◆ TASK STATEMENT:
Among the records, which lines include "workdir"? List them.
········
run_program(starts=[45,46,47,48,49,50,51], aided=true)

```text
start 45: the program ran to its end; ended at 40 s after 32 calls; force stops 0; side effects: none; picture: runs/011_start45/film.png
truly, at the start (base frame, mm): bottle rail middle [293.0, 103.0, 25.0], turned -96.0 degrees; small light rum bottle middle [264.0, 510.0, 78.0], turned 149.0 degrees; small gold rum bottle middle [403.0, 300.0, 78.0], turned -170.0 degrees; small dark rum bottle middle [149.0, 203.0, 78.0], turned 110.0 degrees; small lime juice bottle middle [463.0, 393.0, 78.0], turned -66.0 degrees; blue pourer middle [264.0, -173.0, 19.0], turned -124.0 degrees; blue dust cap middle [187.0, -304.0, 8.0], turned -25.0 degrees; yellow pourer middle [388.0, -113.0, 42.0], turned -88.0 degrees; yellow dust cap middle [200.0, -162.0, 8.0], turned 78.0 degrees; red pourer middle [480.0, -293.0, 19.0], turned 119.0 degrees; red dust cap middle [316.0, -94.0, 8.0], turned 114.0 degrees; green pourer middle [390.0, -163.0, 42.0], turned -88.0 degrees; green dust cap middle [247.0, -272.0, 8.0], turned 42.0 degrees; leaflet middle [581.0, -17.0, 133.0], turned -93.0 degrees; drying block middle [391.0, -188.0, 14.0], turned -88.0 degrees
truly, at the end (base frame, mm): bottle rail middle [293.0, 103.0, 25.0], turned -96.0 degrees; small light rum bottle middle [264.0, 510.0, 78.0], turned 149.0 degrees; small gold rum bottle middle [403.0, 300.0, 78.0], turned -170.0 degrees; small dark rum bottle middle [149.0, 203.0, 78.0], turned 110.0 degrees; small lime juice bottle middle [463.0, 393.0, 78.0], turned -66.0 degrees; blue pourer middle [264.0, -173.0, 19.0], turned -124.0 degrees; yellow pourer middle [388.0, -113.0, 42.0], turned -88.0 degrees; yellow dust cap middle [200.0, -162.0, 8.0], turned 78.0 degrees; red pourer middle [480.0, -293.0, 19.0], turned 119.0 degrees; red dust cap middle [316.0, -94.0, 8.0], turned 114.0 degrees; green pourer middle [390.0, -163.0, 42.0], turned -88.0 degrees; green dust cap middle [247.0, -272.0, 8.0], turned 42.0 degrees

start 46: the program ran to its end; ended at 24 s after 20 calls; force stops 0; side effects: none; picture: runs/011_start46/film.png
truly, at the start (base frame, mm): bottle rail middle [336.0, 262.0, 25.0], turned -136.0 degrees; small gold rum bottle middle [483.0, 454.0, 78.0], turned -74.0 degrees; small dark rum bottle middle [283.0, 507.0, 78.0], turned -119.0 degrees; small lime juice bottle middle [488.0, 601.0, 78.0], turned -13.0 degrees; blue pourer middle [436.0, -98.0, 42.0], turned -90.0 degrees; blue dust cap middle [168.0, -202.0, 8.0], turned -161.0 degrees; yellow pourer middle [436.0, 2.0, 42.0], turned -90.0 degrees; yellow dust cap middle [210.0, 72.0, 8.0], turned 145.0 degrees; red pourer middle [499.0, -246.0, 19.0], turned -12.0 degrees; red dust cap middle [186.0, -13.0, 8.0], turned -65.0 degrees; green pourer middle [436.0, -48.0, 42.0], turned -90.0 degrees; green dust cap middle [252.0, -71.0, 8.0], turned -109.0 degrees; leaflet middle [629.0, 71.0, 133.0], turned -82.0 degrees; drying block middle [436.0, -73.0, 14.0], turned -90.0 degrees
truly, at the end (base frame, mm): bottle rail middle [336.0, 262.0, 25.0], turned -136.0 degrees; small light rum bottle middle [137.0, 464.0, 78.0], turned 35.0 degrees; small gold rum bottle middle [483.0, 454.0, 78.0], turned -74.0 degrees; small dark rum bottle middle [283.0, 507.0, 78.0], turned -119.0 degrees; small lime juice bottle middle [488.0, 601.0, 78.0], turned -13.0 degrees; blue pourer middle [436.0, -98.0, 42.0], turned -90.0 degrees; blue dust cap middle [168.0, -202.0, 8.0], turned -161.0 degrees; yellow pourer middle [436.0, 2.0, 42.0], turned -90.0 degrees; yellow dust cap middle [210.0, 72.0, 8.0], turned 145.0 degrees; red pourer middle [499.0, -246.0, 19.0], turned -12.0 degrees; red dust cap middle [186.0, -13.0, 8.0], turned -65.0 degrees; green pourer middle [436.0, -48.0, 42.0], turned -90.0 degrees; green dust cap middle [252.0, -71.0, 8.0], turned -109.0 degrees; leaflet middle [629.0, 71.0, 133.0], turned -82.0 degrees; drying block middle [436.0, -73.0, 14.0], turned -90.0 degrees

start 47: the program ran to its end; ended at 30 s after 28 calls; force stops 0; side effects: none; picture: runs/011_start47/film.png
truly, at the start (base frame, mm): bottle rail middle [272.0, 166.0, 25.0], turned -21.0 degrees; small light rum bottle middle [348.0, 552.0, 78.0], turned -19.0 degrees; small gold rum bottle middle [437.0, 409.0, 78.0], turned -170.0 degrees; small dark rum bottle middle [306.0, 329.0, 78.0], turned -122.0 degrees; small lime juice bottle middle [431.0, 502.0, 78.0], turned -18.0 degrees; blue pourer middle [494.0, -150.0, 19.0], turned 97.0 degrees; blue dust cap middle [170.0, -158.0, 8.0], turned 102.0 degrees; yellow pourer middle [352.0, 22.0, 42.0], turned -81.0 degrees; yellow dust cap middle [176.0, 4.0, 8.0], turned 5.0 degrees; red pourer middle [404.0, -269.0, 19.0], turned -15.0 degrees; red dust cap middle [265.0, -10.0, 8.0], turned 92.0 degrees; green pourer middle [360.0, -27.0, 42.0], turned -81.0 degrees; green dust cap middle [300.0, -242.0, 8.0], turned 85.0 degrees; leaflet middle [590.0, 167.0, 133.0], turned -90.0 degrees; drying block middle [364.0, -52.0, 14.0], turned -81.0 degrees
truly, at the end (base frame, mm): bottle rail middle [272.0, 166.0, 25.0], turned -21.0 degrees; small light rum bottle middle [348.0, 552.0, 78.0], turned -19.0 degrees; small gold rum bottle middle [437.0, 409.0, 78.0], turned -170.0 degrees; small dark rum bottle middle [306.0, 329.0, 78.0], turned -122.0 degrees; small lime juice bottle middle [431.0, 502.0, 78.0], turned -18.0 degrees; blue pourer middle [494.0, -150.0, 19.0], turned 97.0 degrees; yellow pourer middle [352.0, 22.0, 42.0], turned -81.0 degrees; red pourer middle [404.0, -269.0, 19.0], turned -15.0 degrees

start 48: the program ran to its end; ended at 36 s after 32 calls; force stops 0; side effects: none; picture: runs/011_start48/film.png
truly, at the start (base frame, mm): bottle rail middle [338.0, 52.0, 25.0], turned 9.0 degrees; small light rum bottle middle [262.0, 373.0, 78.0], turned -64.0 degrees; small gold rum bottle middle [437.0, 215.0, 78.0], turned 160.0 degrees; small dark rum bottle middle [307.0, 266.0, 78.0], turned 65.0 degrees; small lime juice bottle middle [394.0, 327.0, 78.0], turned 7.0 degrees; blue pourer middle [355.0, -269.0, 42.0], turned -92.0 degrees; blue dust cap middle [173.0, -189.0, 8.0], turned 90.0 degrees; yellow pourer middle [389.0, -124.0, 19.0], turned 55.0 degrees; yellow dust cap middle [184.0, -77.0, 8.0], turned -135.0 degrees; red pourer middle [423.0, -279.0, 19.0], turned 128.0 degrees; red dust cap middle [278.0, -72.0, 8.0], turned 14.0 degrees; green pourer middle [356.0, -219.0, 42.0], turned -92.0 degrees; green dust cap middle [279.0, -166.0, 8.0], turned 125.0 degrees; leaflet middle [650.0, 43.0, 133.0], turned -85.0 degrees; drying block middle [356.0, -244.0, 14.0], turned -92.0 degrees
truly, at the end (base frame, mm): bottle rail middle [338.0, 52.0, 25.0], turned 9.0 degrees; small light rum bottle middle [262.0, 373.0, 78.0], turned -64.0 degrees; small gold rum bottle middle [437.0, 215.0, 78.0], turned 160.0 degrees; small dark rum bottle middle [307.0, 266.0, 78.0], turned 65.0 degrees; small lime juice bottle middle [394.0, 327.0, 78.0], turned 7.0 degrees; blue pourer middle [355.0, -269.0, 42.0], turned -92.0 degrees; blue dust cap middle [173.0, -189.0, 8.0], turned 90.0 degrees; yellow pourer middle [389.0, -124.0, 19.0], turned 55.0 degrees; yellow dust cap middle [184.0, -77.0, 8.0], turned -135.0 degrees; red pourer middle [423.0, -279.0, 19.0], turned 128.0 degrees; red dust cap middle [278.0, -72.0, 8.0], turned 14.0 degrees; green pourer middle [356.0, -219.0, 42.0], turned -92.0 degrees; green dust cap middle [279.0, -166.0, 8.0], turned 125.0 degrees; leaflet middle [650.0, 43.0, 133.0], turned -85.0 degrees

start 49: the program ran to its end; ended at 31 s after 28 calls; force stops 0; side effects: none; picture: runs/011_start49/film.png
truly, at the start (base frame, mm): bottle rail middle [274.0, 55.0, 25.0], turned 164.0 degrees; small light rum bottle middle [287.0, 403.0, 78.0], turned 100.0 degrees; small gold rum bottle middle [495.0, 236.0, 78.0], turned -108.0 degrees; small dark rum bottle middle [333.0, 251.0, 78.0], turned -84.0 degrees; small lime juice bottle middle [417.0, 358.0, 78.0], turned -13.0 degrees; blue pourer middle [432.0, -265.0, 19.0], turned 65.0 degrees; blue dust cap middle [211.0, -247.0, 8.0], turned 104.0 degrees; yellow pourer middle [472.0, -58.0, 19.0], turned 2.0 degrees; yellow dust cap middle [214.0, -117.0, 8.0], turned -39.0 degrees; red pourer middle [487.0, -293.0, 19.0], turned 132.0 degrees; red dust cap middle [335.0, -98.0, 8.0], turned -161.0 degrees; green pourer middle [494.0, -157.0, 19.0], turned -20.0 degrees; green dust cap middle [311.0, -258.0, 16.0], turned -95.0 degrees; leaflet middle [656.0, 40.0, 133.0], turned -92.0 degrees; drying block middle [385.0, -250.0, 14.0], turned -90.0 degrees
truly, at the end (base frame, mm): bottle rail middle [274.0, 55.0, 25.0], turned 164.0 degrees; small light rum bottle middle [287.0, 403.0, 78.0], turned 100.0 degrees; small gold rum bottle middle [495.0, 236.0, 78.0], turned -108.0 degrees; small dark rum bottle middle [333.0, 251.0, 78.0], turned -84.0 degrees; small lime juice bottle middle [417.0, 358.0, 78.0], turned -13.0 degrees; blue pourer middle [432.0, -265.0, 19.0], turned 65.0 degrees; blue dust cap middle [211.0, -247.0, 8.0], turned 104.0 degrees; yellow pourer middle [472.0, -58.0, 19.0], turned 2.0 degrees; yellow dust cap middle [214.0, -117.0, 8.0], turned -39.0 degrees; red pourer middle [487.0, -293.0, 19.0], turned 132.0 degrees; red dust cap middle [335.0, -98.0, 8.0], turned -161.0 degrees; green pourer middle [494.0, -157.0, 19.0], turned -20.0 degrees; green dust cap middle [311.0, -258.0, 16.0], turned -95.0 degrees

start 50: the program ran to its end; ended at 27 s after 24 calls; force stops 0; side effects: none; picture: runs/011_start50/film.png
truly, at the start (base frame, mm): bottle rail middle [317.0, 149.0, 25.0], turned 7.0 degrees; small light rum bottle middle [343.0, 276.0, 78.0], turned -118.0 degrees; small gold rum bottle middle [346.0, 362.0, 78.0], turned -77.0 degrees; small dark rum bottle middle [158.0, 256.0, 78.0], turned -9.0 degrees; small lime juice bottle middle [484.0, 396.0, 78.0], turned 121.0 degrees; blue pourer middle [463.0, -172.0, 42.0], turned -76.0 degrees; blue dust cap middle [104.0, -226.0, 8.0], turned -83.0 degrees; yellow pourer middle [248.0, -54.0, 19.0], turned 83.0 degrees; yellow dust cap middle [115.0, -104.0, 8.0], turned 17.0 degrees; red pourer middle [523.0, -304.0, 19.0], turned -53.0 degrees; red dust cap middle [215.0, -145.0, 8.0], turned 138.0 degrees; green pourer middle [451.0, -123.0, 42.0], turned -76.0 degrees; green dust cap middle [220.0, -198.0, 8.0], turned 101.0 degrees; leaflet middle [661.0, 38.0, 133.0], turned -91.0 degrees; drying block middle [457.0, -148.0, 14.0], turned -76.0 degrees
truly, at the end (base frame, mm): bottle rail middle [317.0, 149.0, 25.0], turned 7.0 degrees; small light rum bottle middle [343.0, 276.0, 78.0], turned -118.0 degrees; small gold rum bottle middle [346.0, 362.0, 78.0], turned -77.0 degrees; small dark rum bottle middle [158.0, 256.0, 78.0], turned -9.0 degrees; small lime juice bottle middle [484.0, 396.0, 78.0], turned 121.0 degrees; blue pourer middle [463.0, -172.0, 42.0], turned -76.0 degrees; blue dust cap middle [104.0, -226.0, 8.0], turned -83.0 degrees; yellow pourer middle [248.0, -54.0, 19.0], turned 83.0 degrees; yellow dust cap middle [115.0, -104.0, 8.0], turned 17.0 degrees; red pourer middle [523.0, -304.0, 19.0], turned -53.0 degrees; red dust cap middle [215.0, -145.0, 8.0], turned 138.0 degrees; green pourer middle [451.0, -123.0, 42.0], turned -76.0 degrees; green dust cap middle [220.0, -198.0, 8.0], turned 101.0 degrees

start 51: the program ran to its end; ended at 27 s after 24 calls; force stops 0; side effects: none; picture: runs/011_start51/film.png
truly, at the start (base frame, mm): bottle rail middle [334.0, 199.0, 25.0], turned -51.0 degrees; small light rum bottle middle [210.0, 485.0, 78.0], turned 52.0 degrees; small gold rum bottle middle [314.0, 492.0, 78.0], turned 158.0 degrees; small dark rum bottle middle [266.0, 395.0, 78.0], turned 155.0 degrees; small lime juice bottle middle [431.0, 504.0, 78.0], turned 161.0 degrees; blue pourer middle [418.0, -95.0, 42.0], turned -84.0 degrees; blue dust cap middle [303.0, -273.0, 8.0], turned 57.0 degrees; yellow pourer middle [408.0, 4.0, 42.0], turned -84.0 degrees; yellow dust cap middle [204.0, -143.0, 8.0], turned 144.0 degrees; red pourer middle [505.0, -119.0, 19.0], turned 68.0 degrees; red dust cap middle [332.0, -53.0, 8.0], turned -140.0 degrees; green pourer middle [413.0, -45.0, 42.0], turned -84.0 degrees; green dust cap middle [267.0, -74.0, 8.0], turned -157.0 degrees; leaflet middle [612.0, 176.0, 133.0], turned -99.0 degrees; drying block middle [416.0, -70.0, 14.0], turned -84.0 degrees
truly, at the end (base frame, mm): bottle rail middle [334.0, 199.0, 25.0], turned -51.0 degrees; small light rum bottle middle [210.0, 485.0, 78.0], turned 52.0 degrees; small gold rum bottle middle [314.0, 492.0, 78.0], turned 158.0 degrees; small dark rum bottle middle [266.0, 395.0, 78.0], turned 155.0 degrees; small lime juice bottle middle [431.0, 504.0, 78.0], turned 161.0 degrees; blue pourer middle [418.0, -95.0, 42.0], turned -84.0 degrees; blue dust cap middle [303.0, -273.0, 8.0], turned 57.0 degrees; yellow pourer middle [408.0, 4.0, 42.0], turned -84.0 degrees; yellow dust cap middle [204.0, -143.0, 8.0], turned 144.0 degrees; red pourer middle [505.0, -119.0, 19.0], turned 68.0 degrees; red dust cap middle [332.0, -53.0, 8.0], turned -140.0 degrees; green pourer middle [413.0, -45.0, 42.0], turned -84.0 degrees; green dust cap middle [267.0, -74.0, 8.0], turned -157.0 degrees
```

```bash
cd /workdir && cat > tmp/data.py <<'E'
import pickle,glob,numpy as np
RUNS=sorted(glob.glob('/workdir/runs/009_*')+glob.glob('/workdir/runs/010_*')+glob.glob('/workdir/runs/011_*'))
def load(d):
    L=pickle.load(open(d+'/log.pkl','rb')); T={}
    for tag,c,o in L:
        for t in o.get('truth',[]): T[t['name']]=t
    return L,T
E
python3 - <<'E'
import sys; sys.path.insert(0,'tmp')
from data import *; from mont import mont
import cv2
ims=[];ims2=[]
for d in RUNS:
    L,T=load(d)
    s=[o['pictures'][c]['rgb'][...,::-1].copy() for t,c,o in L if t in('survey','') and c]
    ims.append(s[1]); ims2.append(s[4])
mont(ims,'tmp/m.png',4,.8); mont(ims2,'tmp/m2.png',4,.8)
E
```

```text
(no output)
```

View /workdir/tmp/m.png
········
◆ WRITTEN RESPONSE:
cd /workdir && cat > tmp/data.py <<'E'
RUNS=sorted(glob.glob('/workdir/runs/009_*')+glob.glob('/workdir/runs/010_*')+glob.glob('/workdir/runs/011_*'))
View /workdir/tmp/m.png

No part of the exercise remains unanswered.